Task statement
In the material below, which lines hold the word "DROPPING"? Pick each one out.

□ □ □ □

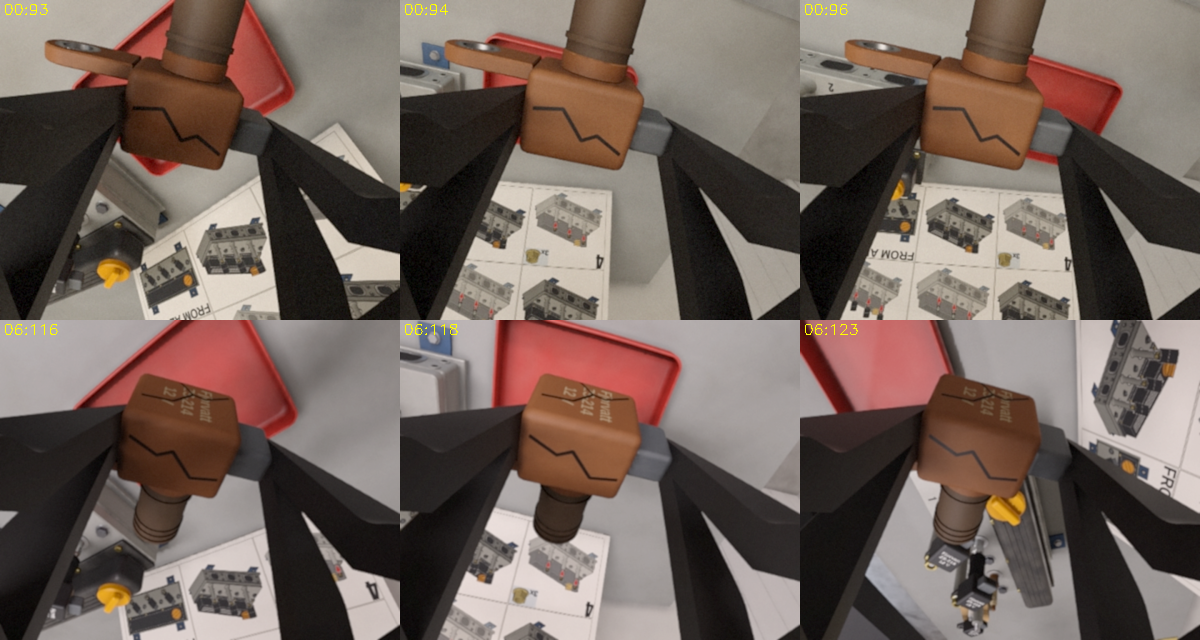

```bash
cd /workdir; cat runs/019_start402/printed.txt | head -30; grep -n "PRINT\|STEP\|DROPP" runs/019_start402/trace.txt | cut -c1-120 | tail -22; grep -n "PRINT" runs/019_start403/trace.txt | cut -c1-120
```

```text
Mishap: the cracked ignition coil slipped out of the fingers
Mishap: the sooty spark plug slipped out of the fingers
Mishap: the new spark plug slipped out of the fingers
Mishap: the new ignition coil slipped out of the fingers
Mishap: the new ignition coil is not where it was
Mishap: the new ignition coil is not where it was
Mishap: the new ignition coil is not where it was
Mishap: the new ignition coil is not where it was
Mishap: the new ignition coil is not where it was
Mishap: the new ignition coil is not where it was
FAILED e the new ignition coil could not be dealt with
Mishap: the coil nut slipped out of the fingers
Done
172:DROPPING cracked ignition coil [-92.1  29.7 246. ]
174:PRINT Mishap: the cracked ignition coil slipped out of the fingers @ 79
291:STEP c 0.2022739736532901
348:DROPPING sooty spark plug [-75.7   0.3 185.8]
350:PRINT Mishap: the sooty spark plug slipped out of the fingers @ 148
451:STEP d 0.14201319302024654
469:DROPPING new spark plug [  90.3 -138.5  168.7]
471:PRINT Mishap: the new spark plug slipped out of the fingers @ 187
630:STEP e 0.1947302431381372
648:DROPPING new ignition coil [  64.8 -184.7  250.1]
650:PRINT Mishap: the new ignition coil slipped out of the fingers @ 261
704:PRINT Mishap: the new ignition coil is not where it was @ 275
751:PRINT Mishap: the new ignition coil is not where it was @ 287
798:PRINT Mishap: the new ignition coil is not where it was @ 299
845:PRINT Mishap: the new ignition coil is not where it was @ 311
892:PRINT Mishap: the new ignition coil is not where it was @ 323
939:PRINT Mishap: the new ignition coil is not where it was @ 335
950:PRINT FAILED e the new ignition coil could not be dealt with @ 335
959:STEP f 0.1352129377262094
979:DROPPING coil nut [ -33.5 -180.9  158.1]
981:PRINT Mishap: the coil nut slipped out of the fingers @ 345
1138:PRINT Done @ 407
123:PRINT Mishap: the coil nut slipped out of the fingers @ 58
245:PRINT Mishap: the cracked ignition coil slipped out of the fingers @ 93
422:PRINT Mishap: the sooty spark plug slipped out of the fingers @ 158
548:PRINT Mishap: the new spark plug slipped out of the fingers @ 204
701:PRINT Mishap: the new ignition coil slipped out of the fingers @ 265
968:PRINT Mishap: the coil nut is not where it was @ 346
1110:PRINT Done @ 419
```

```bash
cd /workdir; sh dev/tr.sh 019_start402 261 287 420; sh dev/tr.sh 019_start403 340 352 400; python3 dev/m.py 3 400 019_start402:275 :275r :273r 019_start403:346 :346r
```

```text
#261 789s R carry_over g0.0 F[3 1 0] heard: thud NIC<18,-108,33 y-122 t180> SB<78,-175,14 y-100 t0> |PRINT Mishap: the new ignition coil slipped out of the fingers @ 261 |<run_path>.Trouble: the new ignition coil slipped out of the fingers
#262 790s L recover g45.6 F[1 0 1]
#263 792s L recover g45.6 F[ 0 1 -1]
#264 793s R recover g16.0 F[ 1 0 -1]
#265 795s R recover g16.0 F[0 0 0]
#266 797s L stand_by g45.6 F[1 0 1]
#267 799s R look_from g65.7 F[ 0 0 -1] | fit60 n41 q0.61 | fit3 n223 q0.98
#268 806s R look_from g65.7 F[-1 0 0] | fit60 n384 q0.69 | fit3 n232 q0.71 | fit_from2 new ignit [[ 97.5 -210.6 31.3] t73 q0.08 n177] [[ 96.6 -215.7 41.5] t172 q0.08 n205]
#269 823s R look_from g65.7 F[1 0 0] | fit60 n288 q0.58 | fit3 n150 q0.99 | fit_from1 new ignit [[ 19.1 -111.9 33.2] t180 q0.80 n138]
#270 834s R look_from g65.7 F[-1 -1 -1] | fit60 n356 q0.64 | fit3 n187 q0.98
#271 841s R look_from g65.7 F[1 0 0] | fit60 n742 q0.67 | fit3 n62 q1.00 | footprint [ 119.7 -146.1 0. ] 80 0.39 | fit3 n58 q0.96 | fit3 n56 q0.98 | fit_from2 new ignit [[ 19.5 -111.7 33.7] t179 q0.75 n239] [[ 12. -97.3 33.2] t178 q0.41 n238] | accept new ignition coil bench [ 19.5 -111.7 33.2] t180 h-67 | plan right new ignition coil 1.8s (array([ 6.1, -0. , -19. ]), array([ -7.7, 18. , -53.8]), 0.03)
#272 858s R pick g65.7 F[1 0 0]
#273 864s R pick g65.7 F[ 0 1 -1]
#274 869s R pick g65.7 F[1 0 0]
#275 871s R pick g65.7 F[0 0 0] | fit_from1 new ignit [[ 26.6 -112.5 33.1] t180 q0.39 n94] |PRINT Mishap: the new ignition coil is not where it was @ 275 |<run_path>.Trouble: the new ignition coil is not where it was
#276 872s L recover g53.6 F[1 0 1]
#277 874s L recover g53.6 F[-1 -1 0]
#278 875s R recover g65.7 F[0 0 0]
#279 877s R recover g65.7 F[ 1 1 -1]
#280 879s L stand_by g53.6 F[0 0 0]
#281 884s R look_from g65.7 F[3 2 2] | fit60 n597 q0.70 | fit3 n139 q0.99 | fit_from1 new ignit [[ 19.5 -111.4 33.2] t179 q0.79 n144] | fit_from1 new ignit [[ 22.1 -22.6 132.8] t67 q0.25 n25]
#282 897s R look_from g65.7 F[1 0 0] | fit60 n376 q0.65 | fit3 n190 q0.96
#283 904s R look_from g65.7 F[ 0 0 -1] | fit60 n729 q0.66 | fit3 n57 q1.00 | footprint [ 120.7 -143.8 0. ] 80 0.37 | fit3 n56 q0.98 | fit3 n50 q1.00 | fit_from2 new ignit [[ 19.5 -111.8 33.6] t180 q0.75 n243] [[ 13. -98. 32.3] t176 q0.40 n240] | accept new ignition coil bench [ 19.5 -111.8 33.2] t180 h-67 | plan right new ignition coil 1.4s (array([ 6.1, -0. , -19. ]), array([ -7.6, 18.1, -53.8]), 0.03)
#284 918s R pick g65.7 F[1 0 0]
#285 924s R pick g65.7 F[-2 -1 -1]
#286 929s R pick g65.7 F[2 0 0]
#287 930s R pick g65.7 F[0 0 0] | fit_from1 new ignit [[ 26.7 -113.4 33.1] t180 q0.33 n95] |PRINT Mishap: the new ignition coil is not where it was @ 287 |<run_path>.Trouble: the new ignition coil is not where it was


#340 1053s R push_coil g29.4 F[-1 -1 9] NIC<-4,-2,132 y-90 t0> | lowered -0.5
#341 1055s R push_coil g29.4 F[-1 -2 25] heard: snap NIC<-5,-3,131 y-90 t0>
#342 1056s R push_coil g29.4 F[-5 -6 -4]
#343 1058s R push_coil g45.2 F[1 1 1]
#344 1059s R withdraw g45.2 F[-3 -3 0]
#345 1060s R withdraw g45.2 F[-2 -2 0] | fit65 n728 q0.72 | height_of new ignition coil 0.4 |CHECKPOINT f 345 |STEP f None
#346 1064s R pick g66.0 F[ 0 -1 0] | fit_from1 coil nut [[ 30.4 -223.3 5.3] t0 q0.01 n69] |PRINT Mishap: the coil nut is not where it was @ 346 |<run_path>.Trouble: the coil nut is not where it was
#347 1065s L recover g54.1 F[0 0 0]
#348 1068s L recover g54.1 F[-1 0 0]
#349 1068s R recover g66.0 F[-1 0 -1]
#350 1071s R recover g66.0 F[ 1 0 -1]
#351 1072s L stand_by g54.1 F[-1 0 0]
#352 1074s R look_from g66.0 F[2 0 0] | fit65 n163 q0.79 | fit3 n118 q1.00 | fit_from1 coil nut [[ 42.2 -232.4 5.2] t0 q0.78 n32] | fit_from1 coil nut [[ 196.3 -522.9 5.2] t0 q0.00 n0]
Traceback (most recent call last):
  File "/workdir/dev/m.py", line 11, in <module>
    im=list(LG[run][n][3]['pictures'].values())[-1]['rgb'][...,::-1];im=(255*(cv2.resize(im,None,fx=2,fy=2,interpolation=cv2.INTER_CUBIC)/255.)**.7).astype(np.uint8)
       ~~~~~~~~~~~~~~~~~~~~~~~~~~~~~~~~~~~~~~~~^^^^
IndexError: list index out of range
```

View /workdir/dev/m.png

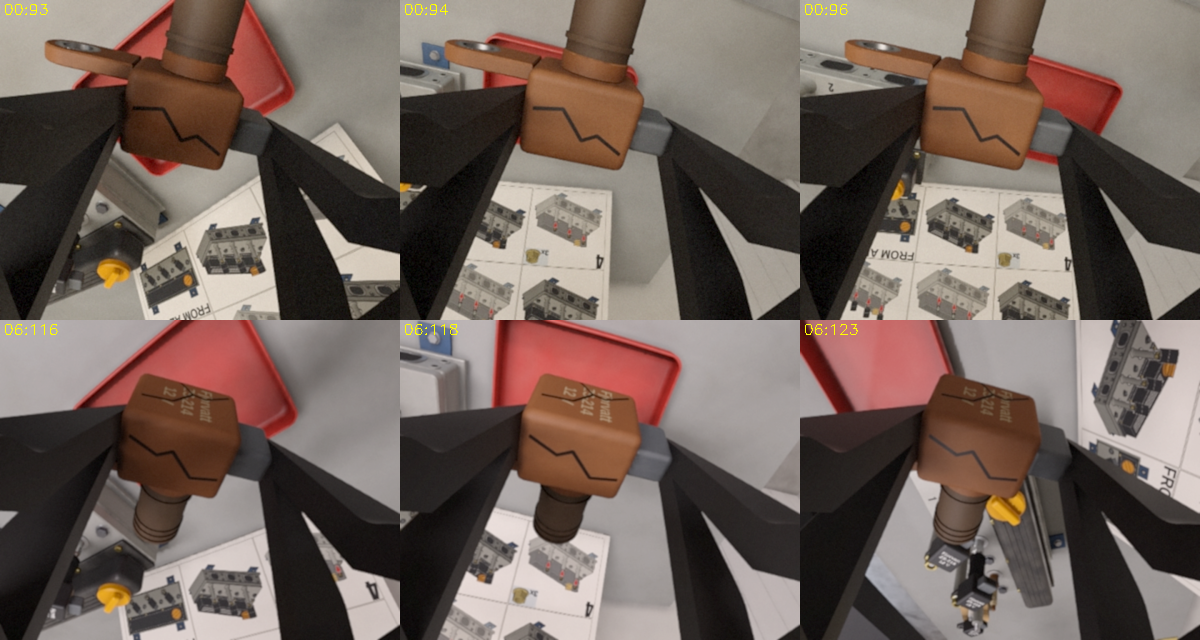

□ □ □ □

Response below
172:DROPPING cracked ignition coil [-92.1  29.7 246. ]
348:DROPPING sooty spark plug [-75.7   0.3 185.8]
469:DROPPING new spark plug [  90.3 -138.5  168.7]
648:DROPPING new ignition coil [  64.8 -184.7  250.1]
979:DROPPING coil nut [ -33.5 -180.9  158.1]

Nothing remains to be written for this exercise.